Scholarship of Teaching and Learning in Sociology Workshop Is a Catalyst
by Carla B. Howery, Director,
Academic and Professional Affairs Program
The scholarship of teaching and learning in sociology took a great leap forward with an ASA conference on the topic last July and continuing through products during the course of this year and next. The goal of this effort is to build a more robust tradition of sociological research on teaching and learning.
Forty-five sociologists, at different kinds of institutions and varying career stages, met from July 20-23, 2000, on the campus of James Madison University, Harrisonburg, VA. The workshop was co-sponsored by the Carnegie Academy for the Scholarship of Teaching and Learning, the ASA’s Academic and Professional Affairs Program, the ASA’s Section on Undergraduate Education, and James Madison University.
Participants in the workshop were competitively selected and prepared an “orienting memo” summarizing research in a subfield of teaching and learning. These memos were distributed in advance of the workshop. The participants were divided into six working groups, each of which addressed an important topic in research on teaching and learning in sociology. The topics are:
Over the three days, each of the six working groups thrashed out “knowledge available” and “knowledge needed” on its topic, drawing on literature from many disciplines including sociology, and from higher education more generally. Each group met again during the ASA Annual Meeting to polish a draft of one or more articles summarizing research.
- Integrating Styles of Learning and Teaching
- Assessment of Faculty
- Curriculum and Student Assessment
- Partnerships between Community and Academy
- Technology and its Uses in Teaching and Learning
- Impacts of Institutional Contexts and Teaching and Learning
This workshop was a capstone to a set of events and initiatives on the scholarship of teaching and learning in sociology. Nine sociologists have been chosen as Carnegie Academy Scholars in Teaching and Learning. Each has been working on a project to advance our empirical understanding on topics from service learning to a more effective theory course to cumulative learning within the sociology major (See July-August 2000 Footnotes). A more explicit commitment to the scholarship of teaching is also evident in departments.

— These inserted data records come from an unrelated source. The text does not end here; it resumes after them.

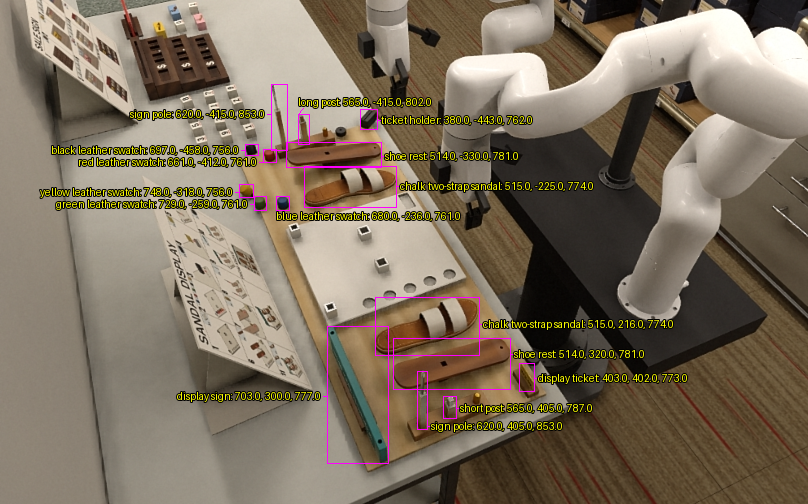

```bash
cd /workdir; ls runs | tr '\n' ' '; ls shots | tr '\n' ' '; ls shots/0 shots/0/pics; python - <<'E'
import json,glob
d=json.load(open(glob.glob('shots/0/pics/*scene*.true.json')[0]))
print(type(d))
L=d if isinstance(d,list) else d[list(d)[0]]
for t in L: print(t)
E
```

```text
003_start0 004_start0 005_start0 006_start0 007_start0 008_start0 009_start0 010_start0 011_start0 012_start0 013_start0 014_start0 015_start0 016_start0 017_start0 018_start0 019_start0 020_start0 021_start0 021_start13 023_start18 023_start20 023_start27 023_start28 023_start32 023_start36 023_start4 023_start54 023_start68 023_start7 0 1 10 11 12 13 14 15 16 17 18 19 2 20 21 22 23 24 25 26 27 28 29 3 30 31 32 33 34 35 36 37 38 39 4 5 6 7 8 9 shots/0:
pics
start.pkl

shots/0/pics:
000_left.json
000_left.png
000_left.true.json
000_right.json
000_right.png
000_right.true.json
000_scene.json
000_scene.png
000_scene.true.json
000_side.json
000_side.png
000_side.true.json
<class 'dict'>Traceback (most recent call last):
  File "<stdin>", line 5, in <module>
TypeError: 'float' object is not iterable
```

University of Akron, for example, recently advertised a senior faculty position with a specialty in the scholarship of teaching and learning.
This workshop and the activities to follow are part of a substantial effort to chart the course of new and important sociological inquiry that can move beyond experiences of individual teachers and learners. The sociological lens with its emphasis on context, structure, culture, and group process—to name but a few—can produce scholarship of significance to sociology and to other fields of education and training. The papers from this conference are ripe for consideration by Teaching Sociology. Other modes of presentation at annual and regional meetings are planned. The Section on Undergraduate Education is committed as a body to the advancement of such scholarship for the benefit of sociology and beyond.